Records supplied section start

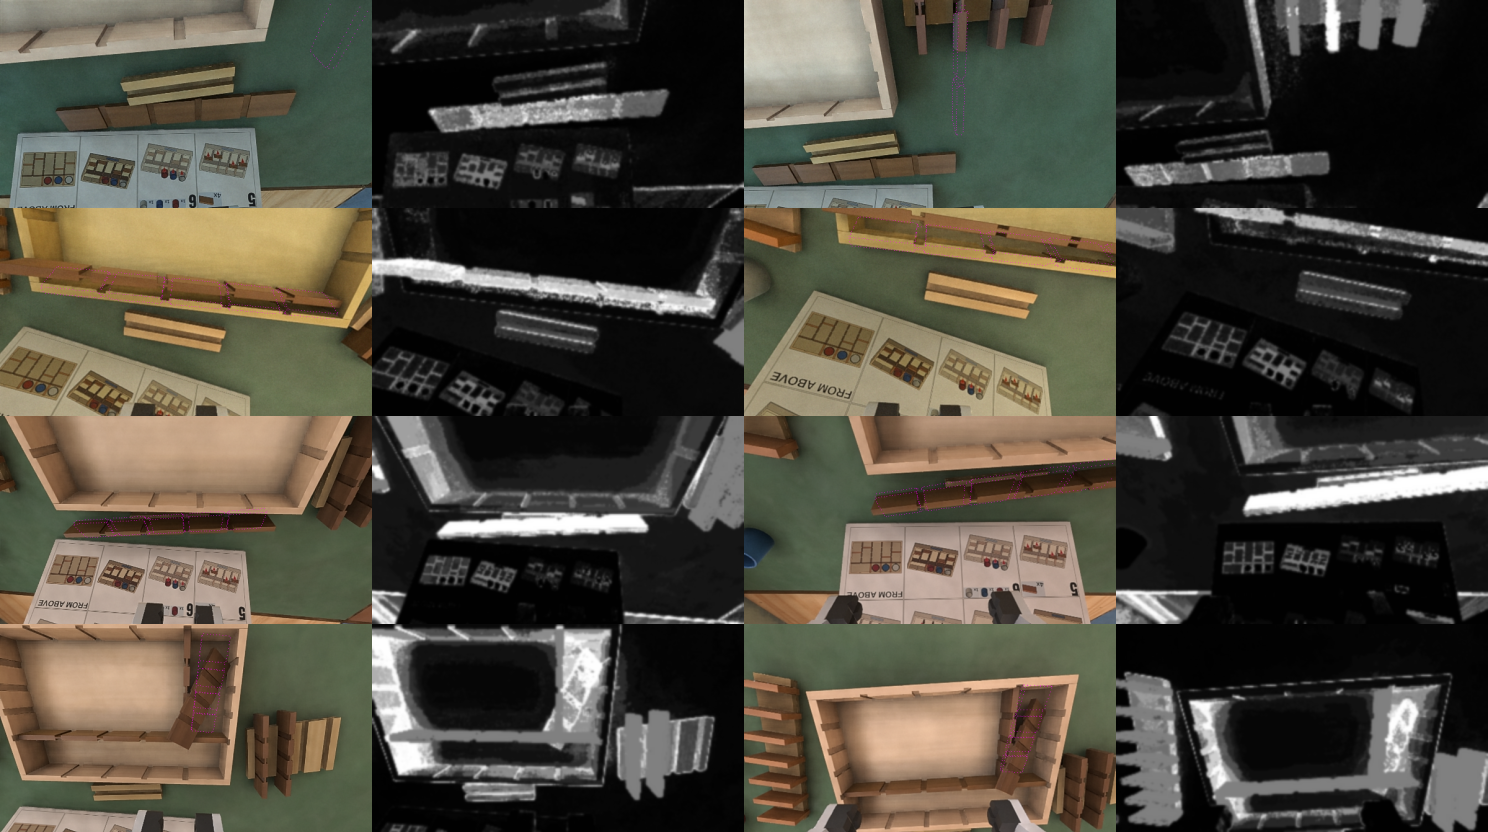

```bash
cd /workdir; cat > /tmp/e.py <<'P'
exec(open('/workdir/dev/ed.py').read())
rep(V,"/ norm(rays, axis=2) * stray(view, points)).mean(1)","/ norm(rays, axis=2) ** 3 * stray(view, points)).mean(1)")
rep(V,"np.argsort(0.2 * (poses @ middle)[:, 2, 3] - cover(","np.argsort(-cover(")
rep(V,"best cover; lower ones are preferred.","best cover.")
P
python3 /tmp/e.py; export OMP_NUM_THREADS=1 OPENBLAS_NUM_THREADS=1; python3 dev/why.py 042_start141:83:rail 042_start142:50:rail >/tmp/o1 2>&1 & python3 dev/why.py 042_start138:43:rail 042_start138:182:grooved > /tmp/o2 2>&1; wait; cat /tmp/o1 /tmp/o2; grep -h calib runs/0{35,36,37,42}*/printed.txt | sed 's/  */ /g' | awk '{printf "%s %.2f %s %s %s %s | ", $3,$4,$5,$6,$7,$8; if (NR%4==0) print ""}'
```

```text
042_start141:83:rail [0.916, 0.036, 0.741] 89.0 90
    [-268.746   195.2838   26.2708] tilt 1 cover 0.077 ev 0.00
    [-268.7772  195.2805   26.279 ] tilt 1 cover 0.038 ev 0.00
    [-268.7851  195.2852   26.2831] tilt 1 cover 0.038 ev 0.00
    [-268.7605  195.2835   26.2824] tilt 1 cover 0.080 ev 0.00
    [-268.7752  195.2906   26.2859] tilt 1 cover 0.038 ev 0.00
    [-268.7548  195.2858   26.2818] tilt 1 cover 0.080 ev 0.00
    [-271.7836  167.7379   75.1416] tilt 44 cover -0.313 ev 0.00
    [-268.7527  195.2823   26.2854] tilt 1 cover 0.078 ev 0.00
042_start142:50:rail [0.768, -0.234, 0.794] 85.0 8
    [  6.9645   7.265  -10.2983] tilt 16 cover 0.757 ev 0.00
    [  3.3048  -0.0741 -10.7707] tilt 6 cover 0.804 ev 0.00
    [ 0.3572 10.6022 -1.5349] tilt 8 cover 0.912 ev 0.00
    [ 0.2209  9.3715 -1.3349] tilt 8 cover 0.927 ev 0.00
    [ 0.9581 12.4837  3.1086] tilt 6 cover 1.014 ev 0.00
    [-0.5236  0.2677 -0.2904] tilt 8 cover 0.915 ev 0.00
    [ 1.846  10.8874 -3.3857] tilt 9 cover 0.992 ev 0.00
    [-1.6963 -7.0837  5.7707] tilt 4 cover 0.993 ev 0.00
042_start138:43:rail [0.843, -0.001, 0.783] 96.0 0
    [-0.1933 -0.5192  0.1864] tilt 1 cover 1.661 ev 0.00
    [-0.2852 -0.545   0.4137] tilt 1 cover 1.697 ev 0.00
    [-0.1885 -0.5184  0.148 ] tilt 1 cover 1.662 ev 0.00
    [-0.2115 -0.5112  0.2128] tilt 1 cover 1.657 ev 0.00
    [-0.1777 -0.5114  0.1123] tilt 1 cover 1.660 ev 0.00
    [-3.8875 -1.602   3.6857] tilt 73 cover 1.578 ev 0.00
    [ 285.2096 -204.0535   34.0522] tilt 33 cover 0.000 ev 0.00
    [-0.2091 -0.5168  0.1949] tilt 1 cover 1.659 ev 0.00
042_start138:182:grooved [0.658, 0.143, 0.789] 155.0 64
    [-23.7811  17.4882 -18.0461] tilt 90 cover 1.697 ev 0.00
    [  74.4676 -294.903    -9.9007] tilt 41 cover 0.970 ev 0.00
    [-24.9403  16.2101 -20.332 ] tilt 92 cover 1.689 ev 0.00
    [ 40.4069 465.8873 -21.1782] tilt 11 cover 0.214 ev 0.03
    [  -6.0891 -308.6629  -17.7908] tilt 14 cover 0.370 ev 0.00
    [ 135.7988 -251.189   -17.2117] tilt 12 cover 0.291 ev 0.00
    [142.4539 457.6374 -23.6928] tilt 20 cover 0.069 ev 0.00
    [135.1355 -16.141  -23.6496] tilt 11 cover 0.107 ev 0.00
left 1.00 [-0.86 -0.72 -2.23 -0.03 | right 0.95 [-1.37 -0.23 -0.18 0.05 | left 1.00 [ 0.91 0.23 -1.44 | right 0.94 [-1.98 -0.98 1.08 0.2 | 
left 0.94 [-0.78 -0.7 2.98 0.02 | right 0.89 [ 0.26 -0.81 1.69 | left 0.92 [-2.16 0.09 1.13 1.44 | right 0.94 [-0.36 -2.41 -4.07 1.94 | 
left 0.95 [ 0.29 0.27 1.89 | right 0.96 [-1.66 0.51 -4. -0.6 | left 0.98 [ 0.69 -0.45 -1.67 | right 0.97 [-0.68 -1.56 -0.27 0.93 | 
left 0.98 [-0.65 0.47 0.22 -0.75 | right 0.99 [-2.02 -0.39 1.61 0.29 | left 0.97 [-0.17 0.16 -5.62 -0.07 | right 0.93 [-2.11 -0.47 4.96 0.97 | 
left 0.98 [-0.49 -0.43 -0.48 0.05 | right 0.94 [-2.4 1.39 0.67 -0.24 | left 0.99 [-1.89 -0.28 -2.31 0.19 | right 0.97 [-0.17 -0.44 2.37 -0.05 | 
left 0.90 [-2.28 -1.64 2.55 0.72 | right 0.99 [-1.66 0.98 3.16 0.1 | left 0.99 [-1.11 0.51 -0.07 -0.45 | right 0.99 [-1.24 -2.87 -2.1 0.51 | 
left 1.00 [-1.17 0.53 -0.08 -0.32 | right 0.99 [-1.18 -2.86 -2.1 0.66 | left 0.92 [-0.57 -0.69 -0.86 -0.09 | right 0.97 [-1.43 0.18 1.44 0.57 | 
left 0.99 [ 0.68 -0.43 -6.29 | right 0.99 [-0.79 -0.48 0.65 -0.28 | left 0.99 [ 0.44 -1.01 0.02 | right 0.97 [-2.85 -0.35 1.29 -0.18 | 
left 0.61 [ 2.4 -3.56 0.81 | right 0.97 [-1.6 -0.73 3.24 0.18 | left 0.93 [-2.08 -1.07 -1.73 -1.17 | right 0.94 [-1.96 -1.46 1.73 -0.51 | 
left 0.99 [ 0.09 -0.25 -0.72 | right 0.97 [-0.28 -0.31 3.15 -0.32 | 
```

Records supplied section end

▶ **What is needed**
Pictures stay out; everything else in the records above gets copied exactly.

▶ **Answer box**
```bash
cd /workdir; cat > /tmp/e.py <<'P'
exec(open('/workdir/dev/ed.py').read())
rep(V,"/ norm(rays, axis=2) * stray(view, points)).mean(1)","/ norm(rays, axis=2) ** 3 * stray(view, points)).mean(1)")
rep(V,"np.argsort(0.2 * (poses @ middle)[:, 2, 3] - cover(","np.argsort(-cover(")
rep(V,"best cover; lower ones are preferred.","best cover.")
P
python3 /tmp/e.py; export OMP_NUM_THREADS=1 OPENBLAS_NUM_THREADS=1; python3 dev/why.py 042_start141:83:rail 042_start142:50:rail >/tmp/o1 2>&1 & python3 dev/why.py 042_start138:43:rail 042_start138:182:grooved > /tmp/o2 2>&1; wait; cat /tmp/o1 /tmp/o2; grep -h calib runs/0{35,36,37,42}*/printed.txt | sed 's/  */ /g' | awk '{printf "%s %.2f %s %s %s %s | ", $3,$4,$5,$6,$7,$8; if (NR%4==0) print ""}'
```

```text
042_start141:83:rail [0.916, 0.036, 0.741] 89.0 90
    [-268.746   195.2838   26.2708] tilt 1 cover 0.077 ev 0.00
    [-268.7772  195.2805   26.279 ] tilt 1 cover 0.038 ev 0.00
    [-268.7851  195.2852   26.2831] tilt 1 cover 0.038 ev 0.00
    [-268.7605  195.2835   26.2824] tilt 1 cover 0.080 ev 0.00
    [-268.7752  195.2906   26.2859] tilt 1 cover 0.038 ev 0.00
    [-268.7548  195.2858   26.2818] tilt 1 cover 0.080 ev 0.00
    [-271.7836  167.7379   75.1416] tilt 44 cover -0.313 ev 0.00
    [-268.7527  195.2823   26.2854] tilt 1 cover 0.078 ev 0.00
042_start142:50:rail [0.768, -0.234, 0.794] 85.0 8
    [  6.9645   7.265  -10.2983] tilt 16 cover 0.757 ev 0.00
    [  3.3048  -0.0741 -10.7707] tilt 6 cover 0.804 ev 0.00
    [ 0.3572 10.6022 -1.5349] tilt 8 cover 0.912 ev 0.00
    [ 0.2209  9.3715 -1.3349] tilt 8 cover 0.927 ev 0.00
    [ 0.9581 12.4837  3.1086] tilt 6 cover 1.014 ev 0.00
    [-0.5236  0.2677 -0.2904] tilt 8 cover 0.915 ev 0.00
    [ 1.846  10.8874 -3.3857] tilt 9 cover 0.992 ev 0.00
    [-1.6963 -7.0837  5.7707] tilt 4 cover 0.993 ev 0.00
042_start138:43:rail [0.843, -0.001, 0.783] 96.0 0
    [-0.1933 -0.5192  0.1864] tilt 1 cover 1.661 ev 0.00
    [-0.2852 -0.545   0.4137] tilt 1 cover 1.697 ev 0.00
    [-0.1885 -0.5184  0.148 ] tilt 1 cover 1.662 ev 0.00
    [-0.2115 -0.5112  0.2128] tilt 1 cover 1.657 ev 0.00
    [-0.1777 -0.5114  0.1123] tilt 1 cover 1.660 ev 0.00
    [-3.8875 -1.602   3.6857] tilt 73 cover 1.578 ev 0.00
    [ 285.2096 -204.0535   34.0522] tilt 33 cover 0.000 ev 0.00
    [-0.2091 -0.5168  0.1949] tilt 1 cover 1.659 ev 0.00
042_start138:182:grooved [0.658, 0.143, 0.789] 155.0 64
    [-23.7811  17.4882 -18.0461] tilt 90 cover 1.697 ev 0.00
    [  74.4676 -294.903    -9.9007] tilt 41 cover 0.970 ev 0.00
    [-24.9403  16.2101 -20.332 ] tilt 92 cover 1.689 ev 0.00
    [ 40.4069 465.8873 -21.1782] tilt 11 cover 0.214 ev 0.03
    [  -6.0891 -308.6629  -17.7908] tilt 14 cover 0.370 ev 0.00
    [ 135.7988 -251.189   -17.2117] tilt 12 cover 0.291 ev 0.00
    [142.4539 457.6374 -23.6928] tilt 20 cover 0.069 ev 0.00
    [135.1355 -16.141  -23.6496] tilt 11 cover 0.107 ev 0.00
left 1.00 [-0.86 -0.72 -2.23 -0.03 | right 0.95 [-1.37 -0.23 -0.18 0.05 | left 1.00 [ 0.91 0.23 -1.44 | right 0.94 [-1.98 -0.98 1.08 0.2 | 
left 0.94 [-0.78 -0.7 2.98 0.02 | right 0.89 [ 0.26 -0.81 1.69 | left 0.92 [-2.16 0.09 1.13 1.44 | right 0.94 [-0.36 -2.41 -4.07 1.94 | 
left 0.95 [ 0.29 0.27 1.89 | right 0.96 [-1.66 0.51 -4. -0.6 | left 0.98 [ 0.69 -0.45 -1.67 | right 0.97 [-0.68 -1.56 -0.27 0.93 | 
left 0.98 [-0.65 0.47 0.22 -0.75 | right 0.99 [-2.02 -0.39 1.61 0.29 | left 0.97 [-0.17 0.16 -5.62 -0.07 | right 0.93 [-2.11 -0.47 4.96 0.97 | 
left 0.98 [-0.49 -0.43 -0.48 0.05 | right 0.94 [-2.4 1.39 0.67 -0.24 | left 0.99 [-1.89 -0.28 -2.31 0.19 | right 0.97 [-0.17 -0.44 2.37 -0.05 | 
left 0.90 [-2.28 -1.64 2.55 0.72 | right 0.99 [-1.66 0.98 3.16 0.1 | left 0.99 [-1.11 0.51 -0.07 -0.45 | right 0.99 [-1.24 -2.87 -2.1 0.51 | 
left 1.00 [-1.17 0.53 -0.08 -0.32 | right 0.99 [-1.18 -2.86 -2.1 0.66 | left 0.92 [-0.57 -0.69 -0.86 -0.09 | right 0.97 [-1.43 0.18 1.44 0.57 | 
left 0.99 [ 0.68 -0.43 -6.29 | right 0.99 [-0.79 -0.48 0.65 -0.28 | left 0.99 [ 0.44 -1.01 0.02 | right 0.97 [-2.85 -0.35 1.29 -0.18 | 
left 0.61 [ 2.4 -3.56 0.81 | right 0.97 [-1.6 -0.73 3.24 0.18 | left 0.93 [-2.08 -1.07 -1.73 -1.17 | right 0.94 [-1.96 -1.46 1.73 -0.51 | 
left 0.99 [ 0.09 -0.25 -0.72 | right 0.97 [-0.28 -0.31 3.15 -0.32 | 
```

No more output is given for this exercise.